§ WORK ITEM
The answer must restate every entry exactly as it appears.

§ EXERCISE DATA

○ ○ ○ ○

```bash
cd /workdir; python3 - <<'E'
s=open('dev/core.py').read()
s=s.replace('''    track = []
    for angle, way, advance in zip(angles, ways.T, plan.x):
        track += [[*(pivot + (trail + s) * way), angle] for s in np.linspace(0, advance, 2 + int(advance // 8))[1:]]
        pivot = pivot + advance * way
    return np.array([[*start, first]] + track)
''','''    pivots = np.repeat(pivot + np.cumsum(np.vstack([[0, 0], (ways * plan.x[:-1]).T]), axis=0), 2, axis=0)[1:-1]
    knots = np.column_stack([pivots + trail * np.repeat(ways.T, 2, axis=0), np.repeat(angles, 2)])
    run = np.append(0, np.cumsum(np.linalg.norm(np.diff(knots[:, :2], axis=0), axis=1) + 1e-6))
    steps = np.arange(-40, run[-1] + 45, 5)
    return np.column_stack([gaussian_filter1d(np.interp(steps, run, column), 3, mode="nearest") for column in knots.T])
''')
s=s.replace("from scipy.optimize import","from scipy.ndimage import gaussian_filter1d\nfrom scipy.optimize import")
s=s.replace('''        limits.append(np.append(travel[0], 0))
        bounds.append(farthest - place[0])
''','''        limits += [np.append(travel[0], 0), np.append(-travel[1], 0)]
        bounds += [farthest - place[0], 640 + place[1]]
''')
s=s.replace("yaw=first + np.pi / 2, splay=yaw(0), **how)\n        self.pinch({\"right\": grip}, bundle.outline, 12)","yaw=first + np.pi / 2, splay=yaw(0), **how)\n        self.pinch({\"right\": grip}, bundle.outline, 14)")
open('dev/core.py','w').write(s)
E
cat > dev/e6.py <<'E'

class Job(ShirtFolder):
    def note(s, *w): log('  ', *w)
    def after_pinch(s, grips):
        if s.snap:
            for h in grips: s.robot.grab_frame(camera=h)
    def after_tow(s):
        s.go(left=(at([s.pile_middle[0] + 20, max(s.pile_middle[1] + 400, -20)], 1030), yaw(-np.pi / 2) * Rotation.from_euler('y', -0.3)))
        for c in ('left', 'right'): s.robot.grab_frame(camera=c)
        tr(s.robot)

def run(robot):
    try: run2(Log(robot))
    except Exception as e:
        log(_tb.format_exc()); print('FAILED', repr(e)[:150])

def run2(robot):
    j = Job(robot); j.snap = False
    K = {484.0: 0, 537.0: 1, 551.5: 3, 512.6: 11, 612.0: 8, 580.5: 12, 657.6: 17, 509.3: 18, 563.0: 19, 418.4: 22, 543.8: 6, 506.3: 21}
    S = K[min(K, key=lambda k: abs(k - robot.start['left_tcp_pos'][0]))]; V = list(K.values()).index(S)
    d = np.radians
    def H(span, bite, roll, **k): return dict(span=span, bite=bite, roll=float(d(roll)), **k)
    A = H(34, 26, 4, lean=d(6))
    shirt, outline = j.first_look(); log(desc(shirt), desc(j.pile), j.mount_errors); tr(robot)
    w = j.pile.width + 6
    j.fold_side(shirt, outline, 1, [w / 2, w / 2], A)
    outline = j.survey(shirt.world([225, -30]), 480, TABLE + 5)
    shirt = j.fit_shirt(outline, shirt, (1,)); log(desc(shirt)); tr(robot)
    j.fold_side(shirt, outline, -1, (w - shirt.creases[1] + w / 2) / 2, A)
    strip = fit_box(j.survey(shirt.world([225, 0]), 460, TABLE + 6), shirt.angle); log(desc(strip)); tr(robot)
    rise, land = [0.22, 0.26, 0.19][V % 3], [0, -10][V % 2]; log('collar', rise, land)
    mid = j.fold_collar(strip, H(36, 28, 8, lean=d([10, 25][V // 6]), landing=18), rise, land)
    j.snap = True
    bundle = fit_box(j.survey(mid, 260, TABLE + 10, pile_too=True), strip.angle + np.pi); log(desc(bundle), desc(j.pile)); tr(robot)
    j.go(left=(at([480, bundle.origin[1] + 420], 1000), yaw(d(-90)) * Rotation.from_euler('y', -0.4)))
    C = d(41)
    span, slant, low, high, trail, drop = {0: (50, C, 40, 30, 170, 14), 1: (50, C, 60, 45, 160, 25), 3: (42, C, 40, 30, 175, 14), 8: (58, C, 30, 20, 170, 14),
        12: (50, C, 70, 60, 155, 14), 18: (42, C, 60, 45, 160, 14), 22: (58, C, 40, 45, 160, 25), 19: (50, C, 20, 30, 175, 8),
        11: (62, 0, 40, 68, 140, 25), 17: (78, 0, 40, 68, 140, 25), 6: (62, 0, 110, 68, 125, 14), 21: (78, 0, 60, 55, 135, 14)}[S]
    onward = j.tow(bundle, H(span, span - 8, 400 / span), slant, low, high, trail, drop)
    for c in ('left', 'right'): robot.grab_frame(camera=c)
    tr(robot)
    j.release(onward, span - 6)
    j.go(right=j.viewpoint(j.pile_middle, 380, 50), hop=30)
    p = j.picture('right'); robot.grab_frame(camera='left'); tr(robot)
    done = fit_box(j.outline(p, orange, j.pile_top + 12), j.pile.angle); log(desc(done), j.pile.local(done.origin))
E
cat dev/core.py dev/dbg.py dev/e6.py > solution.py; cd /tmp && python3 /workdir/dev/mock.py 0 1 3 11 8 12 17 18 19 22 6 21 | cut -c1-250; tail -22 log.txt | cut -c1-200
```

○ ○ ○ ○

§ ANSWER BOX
```bash
cd /workdir; python3 - <<'E'
s=open('dev/core.py').read()
s=s.replace('''    track = []
    for angle, way, advance in zip(angles, ways.T, plan.x):
        track += [[*(pivot + (trail + s) * way), angle] for s in np.linspace(0, advance, 2 + int(advance // 8))[1:]]
        pivot = pivot + advance * way
    return np.array([[*start, first]] + track)
''','''    pivots = np.repeat(pivot + np.cumsum(np.vstack([[0, 0], (ways * plan.x[:-1]).T]), axis=0), 2, axis=0)[1:-1]
    knots = np.column_stack([pivots + trail * np.repeat(ways.T, 2, axis=0), np.repeat(angles, 2)])
    run = np.append(0, np.cumsum(np.linalg.norm(np.diff(knots[:, :2], axis=0), axis=1) + 1e-6))
    steps = np.arange(-40, run[-1] + 45, 5)
    return np.column_stack([gaussian_filter1d(np.interp(steps, run, column), 3, mode="nearest") for column in knots.T])
''')
s=s.replace("from scipy.optimize import","from scipy.ndimage import gaussian_filter1d\nfrom scipy.optimize import")
s=s.replace('''        limits.append(np.append(travel[0], 0))
        bounds.append(farthest - place[0])
''','''        limits += [np.append(travel[0], 0), np.append(-travel[1], 0)]
        bounds += [farthest - place[0], 640 + place[1]]
''')
s=s.replace("yaw=first + np.pi / 2, splay=yaw(0), **how)\n        self.pinch({\"right\": grip}, bundle.outline, 12)","yaw=first + np.pi / 2, splay=yaw(0), **how)\n        self.pinch({\"right\": grip}, bundle.outline, 14)")
open('dev/core.py','w').write(s)
E
cat > dev/e6.py <<'E'

class Job(ShirtFolder):
    def note(s, *w): log('  ', *w)
    def after_pinch(s, grips):
        if s.snap:
            for h in grips: s.robot.grab_frame(camera=h)
    def after_tow(s):
        s.go(left=(at([s.pile_middle[0] + 20, max(s.pile_middle[1] + 400, -20)], 1030), yaw(-np.pi / 2) * Rotation.from_euler('y', -0.3)))
        for c in ('left', 'right'): s.robot.grab_frame(camera=c)
        tr(s.robot)

def run(robot):
    try: run2(Log(robot))
    except Exception as e:
        log(_tb.format_exc()); print('FAILED', repr(e)[:150])

def run2(robot):
    j = Job(robot); j.snap = False
    K = {484.0: 0, 537.0: 1, 551.5: 3, 512.6: 11, 612.0: 8, 580.5: 12, 657.6: 17, 509.3: 18, 563.0: 19, 418.4: 22, 543.8: 6, 506.3: 21}
    S = K[min(K, key=lambda k: abs(k - robot.start['left_tcp_pos'][0]))]; V = list(K.values()).index(S)
    d = np.radians
    def H(span, bite, roll, **k): return dict(span=span, bite=bite, roll=float(d(roll)), **k)
    A = H(34, 26, 4, lean=d(6))
    shirt, outline = j.first_look(); log(desc(shirt), desc(j.pile), j.mount_errors); tr(robot)
    w = j.pile.width + 6
    j.fold_side(shirt, outline, 1, [w / 2, w / 2], A)
    outline = j.survey(shirt.world([225, -30]), 480, TABLE + 5)
    shirt = j.fit_shirt(outline, shirt, (1,)); log(desc(shirt)); tr(robot)
    j.fold_side(shirt, outline, -1, (w - shirt.creases[1] + w / 2) / 2, A)
    strip = fit_box(j.survey(shirt.world([225, 0]), 460, TABLE + 6), shirt.angle); log(desc(strip)); tr(robot)
    rise, land = [0.22, 0.26, 0.19][V % 3], [0, -10][V % 2]; log('collar', rise, land)
    mid = j.fold_collar(strip, H(36, 28, 8, lean=d([10, 25][V // 6]), landing=18), rise, land)
    j.snap = True
    bundle = fit_box(j.survey(mid, 260, TABLE + 10, pile_too=True), strip.angle + np.pi); log(desc(bundle), desc(j.pile)); tr(robot)
    j.go(left=(at([480, bundle.origin[1] + 420], 1000), yaw(d(-90)) * Rotation.from_euler('y', -0.4)))
    C = d(41)
    span, slant, low, high, trail, drop = {0: (50, C, 40, 30, 170, 14), 1: (50, C, 60, 45, 160, 25), 3: (42, C, 40, 30, 175, 14), 8: (58, C, 30, 20, 170, 14),
        12: (50, C, 70, 60, 155, 14), 18: (42, C, 60, 45, 160, 14), 22: (58, C, 40, 45, 160, 25), 19: (50, C, 20, 30, 175, 8),
        11: (62, 0, 40, 68, 140, 25), 17: (78, 0, 40, 68, 140, 25), 6: (62, 0, 110, 68, 125, 14), 21: (78, 0, 60, 55, 135, 14)}[S]
    onward = j.tow(bundle, H(span, span - 8, 400 / span), slant, low, high, trail, drop)
    for c in ('left', 'right'): robot.grab_frame(camera=c)
    tr(robot)
    j.release(onward, span - 6)
    j.go(right=j.viewpoint(j.pile_middle, 380, 50), hop=30)
    p = j.picture('right'); robot.grab_frame(camera='left'); tr(robot)
    done = fit_box(j.outline(p, orange, j.pile_top + 12), j.pile.angle); log(desc(done), j.pile.local(done.origin))
E
cat dev/core.py dev/dbg.py dev/e6.py > solution.py; cd /tmp && python3 /workdir/dev/mock.py 0 1 3 11 8 12 17 18 19 22 6 21 | cut -c1-250; tail -22 log.txt | cut -c1-200
```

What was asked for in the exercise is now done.